Radni podczas głosowania byli jednomyślni. Po podjęciu uchwały Ogrodzieniec wystosował do Pilicy pismo z prośbą o zajęcie stanowiska.
W PILICY TEŻ BĘDĄ KONSULTACJE
Burmistrz Pilicy Artur Janosik przyznaje, że temat granic ciągnie się już kilkadziesiąt lat. Choć jest przeciwnikiem zmian, zapowiedział, że nie hamuje żadnych działań. - Ktoś z władz sąsiedniej gminy zameldował – nie wiem – jedną czy dwie rodziny na terenie gminy Pilica, obrębu Biskupice i stąd dzisiaj wyniknął problem tych mieszkańców, którzy są zameldowani w gminie Ogrodzieniec, a mieszkają na terenie gminy Pilica - obręb Biskupice. Już w 1999 roku była uchwała Rady Gminy i Miasta Pilica podejmowana w tej sprawie i była ona negatywna, jeśli chodzi o wniosek tych właśnie mieszkańców. Gmina nasza jest w pewnym sensie zobowiązana pochylić się nad problemem. Nie możemy stać obojętni wobec tego problemu. Natomiast stanowisko, jak dobrze państwo wiecie, tak poprzedniego burmistrza, jak i moje jest takie – nie jesteśmy zainteresowani na tę chwilę zmianą granic gminy Pilica, natomiast procedujemy w tej sprawie, skoro jest wniosek mieszkańców. Tak jak powiedziałem, nie pozostawimy tej sprawy bez jakiegokolwiek rozpoznania, rozpatrzenia, czy ewentualnych decyzji, a żeby Rada się mogła wypowiedzieć w tej kwestii już na kwietniowej sesji. Musimy przeprowadzić konsultacje społeczne w tej sprawie – tak mówi ustawa. To samo robi Ogrodzieniec na tę chwilę, tą samą drogą idziemy my, jako gmina Pilica. Były już spotkania z mieszkańcami Gulzowa, byli radni, sołtysi.

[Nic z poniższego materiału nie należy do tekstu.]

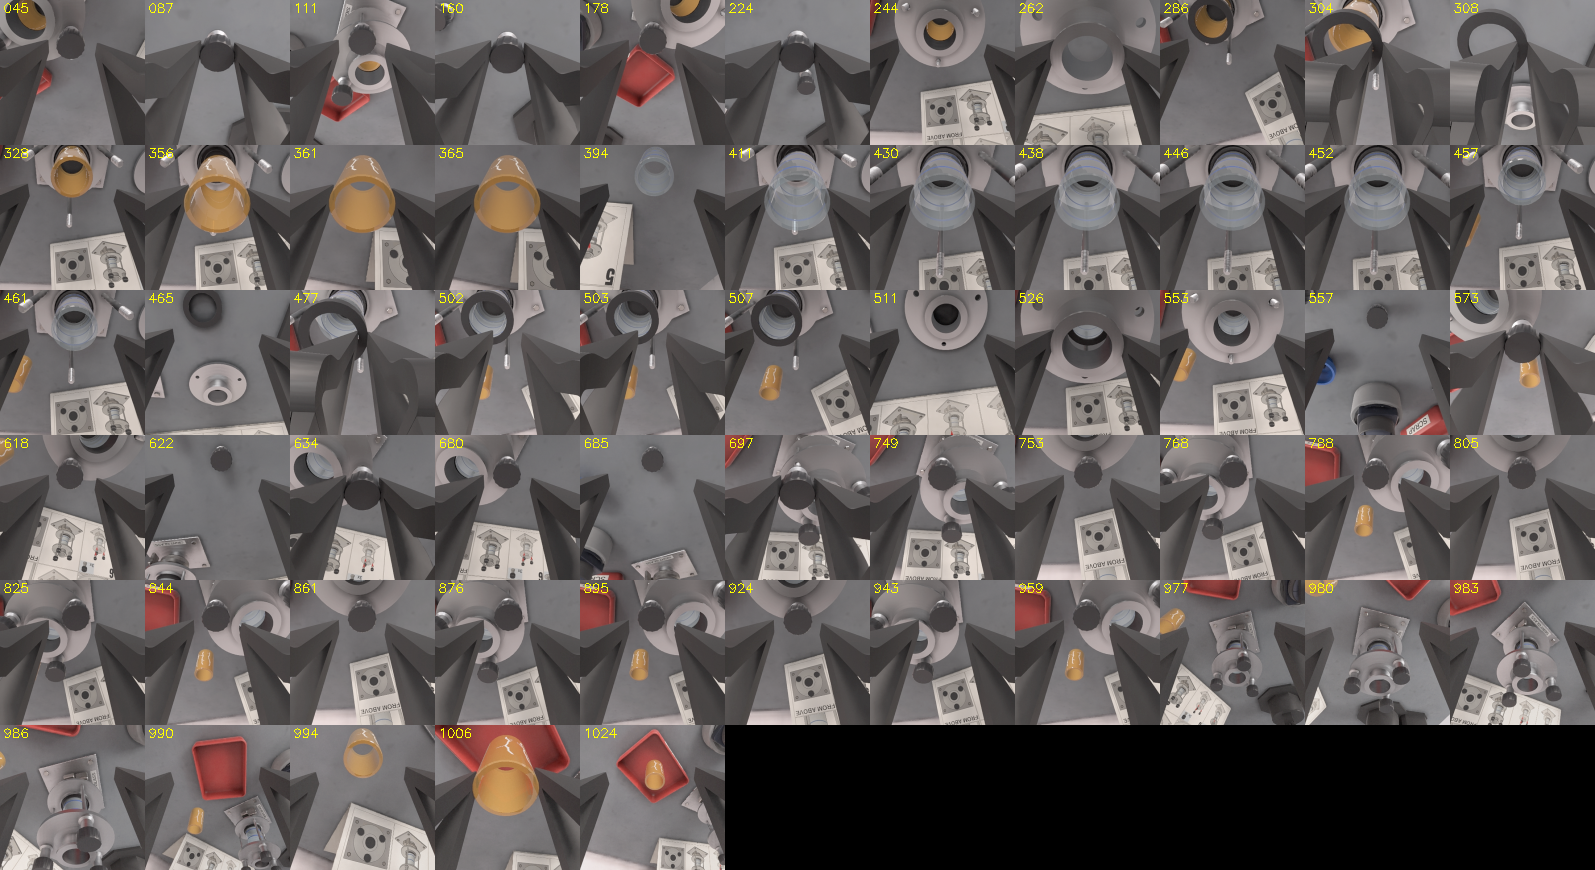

Szereg spotkań w tej sprawie się odbył. W ostatecznym rozrachunku, w rozwiązaniu tego problemu tak naprawdę zgodnie z literą prawa w pewnym sensie nie będziemy uczestniczyć. Decyzja będzie podjęta za pośrednictwem wojewody w stosownym ministerstwie. Od nas pójdą tylko dokumenty, jakie jest nasze zdanie. Tutaj szczególnie zdanie Rady. Żeby można było podjąć uchwałę, te konsultacje -zgodnie z ustawą - są niezbędne. My procedujemy, nie hamujemy pewnych procesów, nie stoimy obojętnie wobec tego problemu – tłumaczył podczas sesji 24 marca br. burmistrz Pilicy Artur Janosik.
Ankieta, w której mieszkańcy gminy będą musieli wyrazić zdanie na temat zmiany granic zamieszczona zostanie na oficjalnej stronie Urzędu Miasta i Gminy Pilica oraz w Biuletynie Informacji Publicznej (BIP) UMiG Pilica. Ankieta będzie zawierała tylko jedno pytanie: „Czy jesteś za zmianą granic gminy Pilica polegającej na odłączeniu od terenu gminy działek o numerach: 431, 432, 432, 433, 434/2, 452, 453, 459, 460/1, 460/2, 465, 466, 605/1, 605/2, 605/3, 605/4, 605/5 oraz część działki o numerze 550, położonej w obrębie ewidencyjnym Biskupice, a następnie włączenie ich do gminy Ogrodzieniec?”. Mieszkańcy będą mieć trzy odpowiedzi do wyboru: „jestem za”, „jestem przeciw”, „wstrzymuję się”. Swoje zdanie na temat zmian granic będzie można również wyrazić nie wypełniając ankiety, ale przesyłając do urzędu opinię w formie pisemnej. Ankiety będzie można przesłać pocztą, albo też oddać osobiście. Pytanie zostanie opublikowane w ciągu 14 dni od ukazania się uchwały w Dzienniku Urzędowym Województwa Śląskiego.
RADA MINISTRÓW ZDECYDUJE
- Ostateczna decyzja, niezależnie od tego, jakie opinie zostałyby uzyskane w trakcie całej procedury, należy do Rady Ministrów – wyjaśnia D. Ptaś.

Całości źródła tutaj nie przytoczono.